Member of the Massachusetts Turnpike Authority Board of Directors
- In office September 2005 – October 2009

Personal details
- Born: August 3, 1960 (age 66) Boston Massachusetts
- Party: Republican
- Education: University of Massachusetts Amherst, BBA, BA

= Mary Z. Connaughton =

American politician

Mary Zarrilli Connaughton (born Mary Gina Zarrilli August 3, 1960 in Boston, Massachusetts) is a former board member of the Massachusetts Turnpike Authority. Connaughton was a candidate for Massachusetts Auditor in 2010.

==Political career==
Connaughton started her political career in 2004 as a Republican candidate for state representative in the Seventh Middlesex District of Massachusetts. She lost that open-seat race to then Ashland School Board member Tom Sannicandro.

In September 2005, Connaughton was appointed by Governor Mitt Romney to the board of the Massachusetts Turnpike Authority. There, Connaughton has gained notoriety as an anti-toll activist for her area, but wanted higher tolls for Boston and Western Massachusetts, appearing on numerous television and radio programs to discuss issues pertaining to the Turnpike.

In January 2010, Connaughton announced the commencement of her campaign for Massachusetts State Auditor as the Republican candidate.
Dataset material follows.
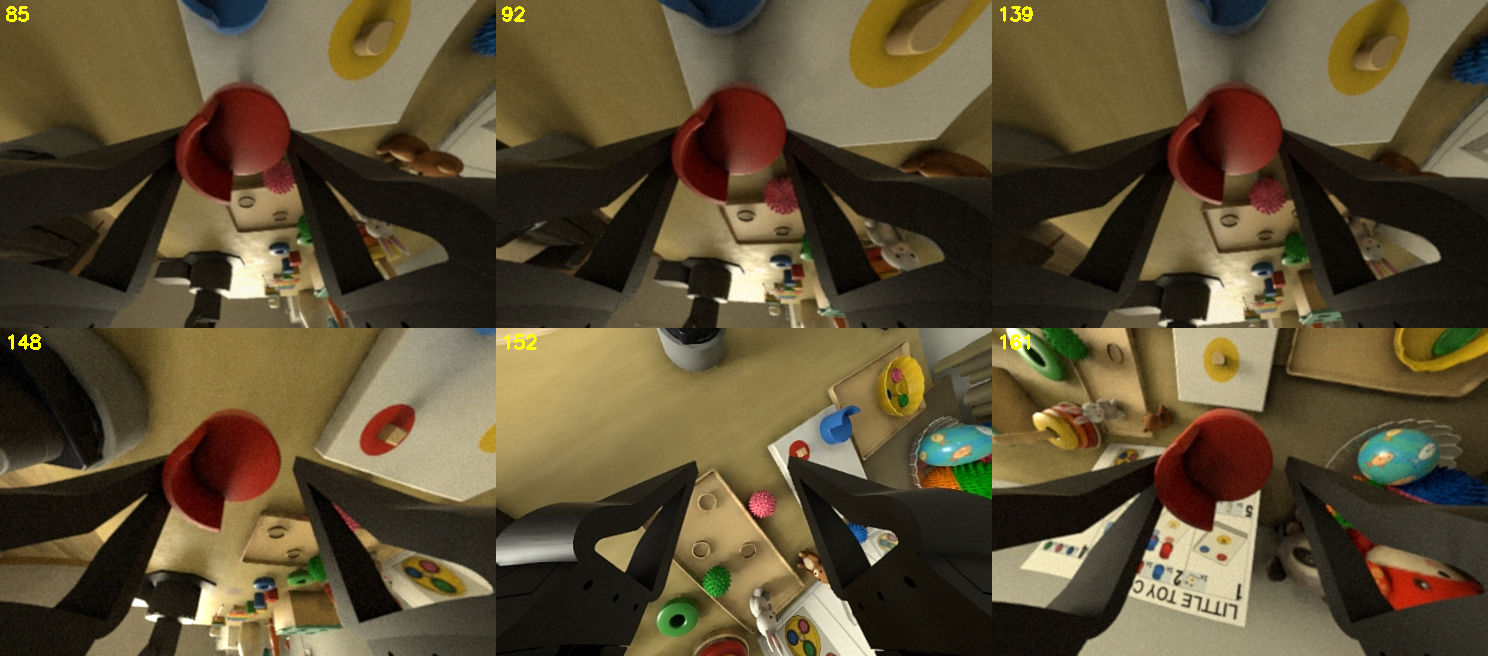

The seat was to be vacated by Joe DeNucci (D), who announced he would retire at the end of his term. She challenged Suzanne Bump (D), the former Secretary of Labor and Workforce Development under Governor Deval Patrick (D), for the Auditor's position. Bump ultimately won the election by a narrow margin.

MA Auditor 2010 Election Results
Bump, Suzanne Dem 992,680 49%
Connaughton, Mary GOP 944,475 46%
Fortune, Nat Grn 105,965 5%

==Professional background==
Connaughton is currently the COO and Director of Government Transparency of Pioneer Institute in Boston. She was a partner in the business development firm of Ascentage Group (formerly Henniker River Group) and an adjunct accounting instructor at Framingham State College. Additionally, she served on the Massachusetts Commission on Judicial Conduct.

Connaughton held the position of senior manager on the audit staff of Ernst and Young in the Entrepreneurial Services division and was Chief Financial Officer of the Massachusetts Lottery. Her other experience includes working as a financial consultant/CPA both independently and for a local firm and being chief financial officer of a privately held company. She was previously vice-chair of the Framingham Finance Committee and served on the board of directors of Commonwealth Corporation.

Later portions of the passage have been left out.